Graphical browsers came quite late - people might think of Mosaic (which you can still run if you like), but to start with we just had the CERN line mode browser, and things like Viola. Around this time there were other graphical browsers - there was one in the Andrew system, as I recall, and chimera was aimed at the lightweight end of the scale.
Initially we ran the CERN web server, but it was awful - it burnt seconds of cpu time to deliver every page, and as soon as the NCSA server came out we switched to that, and the old Sun 630MP that hosted all this was much the happier for it. (That was the machine called cast0 in the above email - the name there got burnt into the site URL, it took a while for people to get used to the idea of adding functional aliases to DNS.)
With the range of new tools becoming available, it wasn't entirely obvious which technologies would survive and prosper.
With my academic background I was initially very much against the completely unstructured web, preferring properly structured and indexed technologies. In fact, one of the things I remember saying at the time, as the number of sites started to grow, was "How on earth are people going to be able to find stuff?". Hm. Missed business opportunity there!
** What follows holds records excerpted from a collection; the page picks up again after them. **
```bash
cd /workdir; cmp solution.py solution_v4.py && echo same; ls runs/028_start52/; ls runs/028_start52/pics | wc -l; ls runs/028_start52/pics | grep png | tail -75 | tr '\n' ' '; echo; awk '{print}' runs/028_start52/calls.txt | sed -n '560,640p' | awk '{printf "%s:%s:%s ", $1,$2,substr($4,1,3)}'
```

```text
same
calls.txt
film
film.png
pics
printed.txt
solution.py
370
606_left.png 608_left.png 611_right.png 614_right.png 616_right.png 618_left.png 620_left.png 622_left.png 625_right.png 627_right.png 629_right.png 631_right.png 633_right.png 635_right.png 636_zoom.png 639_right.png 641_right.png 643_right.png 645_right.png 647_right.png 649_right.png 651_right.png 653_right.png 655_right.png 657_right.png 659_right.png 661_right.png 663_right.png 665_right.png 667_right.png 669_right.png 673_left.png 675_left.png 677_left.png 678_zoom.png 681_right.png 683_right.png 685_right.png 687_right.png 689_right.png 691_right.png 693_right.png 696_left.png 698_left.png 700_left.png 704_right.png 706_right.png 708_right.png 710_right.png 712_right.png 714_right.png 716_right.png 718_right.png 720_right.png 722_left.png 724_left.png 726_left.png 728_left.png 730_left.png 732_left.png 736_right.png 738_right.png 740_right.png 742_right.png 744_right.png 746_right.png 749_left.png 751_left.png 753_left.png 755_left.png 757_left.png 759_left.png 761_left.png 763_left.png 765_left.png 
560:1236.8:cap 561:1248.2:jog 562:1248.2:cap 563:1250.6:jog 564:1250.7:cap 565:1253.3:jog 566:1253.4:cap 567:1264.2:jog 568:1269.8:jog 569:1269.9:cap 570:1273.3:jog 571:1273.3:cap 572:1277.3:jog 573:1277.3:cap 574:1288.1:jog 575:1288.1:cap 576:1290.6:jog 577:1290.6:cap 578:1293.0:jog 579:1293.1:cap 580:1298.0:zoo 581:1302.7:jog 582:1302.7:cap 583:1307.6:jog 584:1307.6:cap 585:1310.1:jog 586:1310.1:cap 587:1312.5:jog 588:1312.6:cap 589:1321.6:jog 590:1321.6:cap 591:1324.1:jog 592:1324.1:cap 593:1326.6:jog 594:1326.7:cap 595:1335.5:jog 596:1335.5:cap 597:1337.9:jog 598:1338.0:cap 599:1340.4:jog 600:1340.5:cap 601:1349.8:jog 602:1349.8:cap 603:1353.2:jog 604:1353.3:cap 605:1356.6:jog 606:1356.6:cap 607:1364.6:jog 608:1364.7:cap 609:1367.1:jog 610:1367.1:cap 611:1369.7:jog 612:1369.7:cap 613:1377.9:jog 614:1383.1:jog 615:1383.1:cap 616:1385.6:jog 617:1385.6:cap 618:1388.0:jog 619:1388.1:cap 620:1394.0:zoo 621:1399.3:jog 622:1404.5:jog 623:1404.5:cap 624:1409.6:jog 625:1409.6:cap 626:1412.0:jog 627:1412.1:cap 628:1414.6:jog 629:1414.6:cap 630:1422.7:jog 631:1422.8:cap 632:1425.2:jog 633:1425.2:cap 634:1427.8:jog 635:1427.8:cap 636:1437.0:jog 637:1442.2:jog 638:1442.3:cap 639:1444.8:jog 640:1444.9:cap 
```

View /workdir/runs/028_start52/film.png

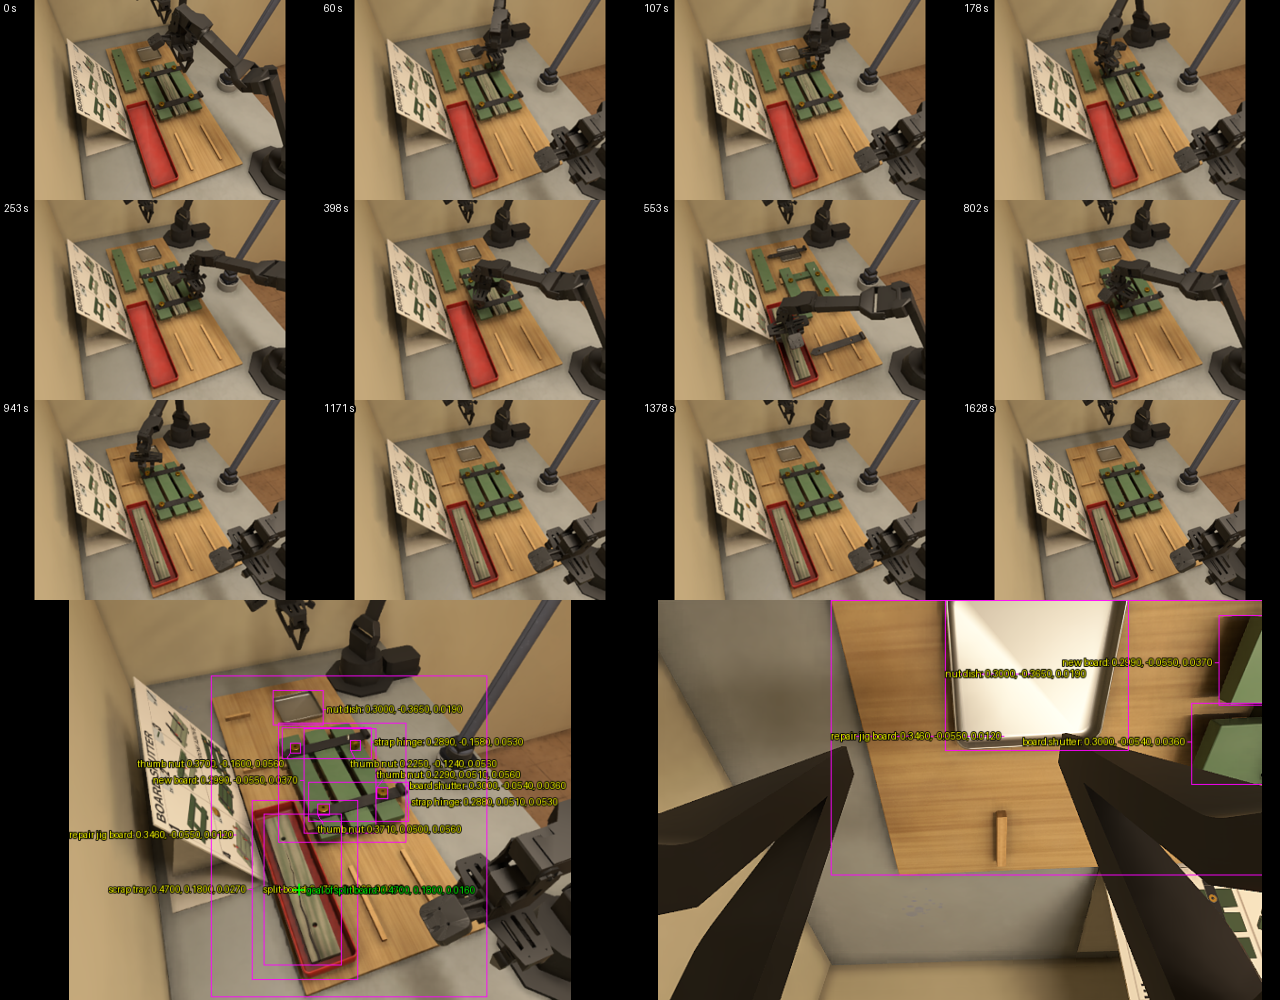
Although I have to say that even with search engines, actually finding stuff on the web now is a total lottery - Google have made a lot of money along the way, though. One thing I miss, again from the early days of the web (although we're talking later in the 90s now) is the presence of properly curated and well maintained indices of web content.
Another concern I had about the web was that, basically, any idiot could create a web page, leading to most of the content being complete and utter garbage (both in terms of what it contained and how it was coded). I think I got the results of that one dead right, but it failed to account for the huge growth that the democratization of the web allowed.
After a couple of years the web was starting to emerge as a clear front runner. OK, there were only a couple of thousand sites in total at this point (I think that up to the first thousand or so I had visited every single one), and the concept was only just starting to become known to the wider public.
One of the last things I did at the IoA, when I left in May 1994, was to set up all the computers in the building running Mosaic, with it looping through all the pages on a local website showcasing some glorious astronomical images, all for the departmental open day. This was probably the first time many of the visitors had come across the web, and the Wow factor was incredible.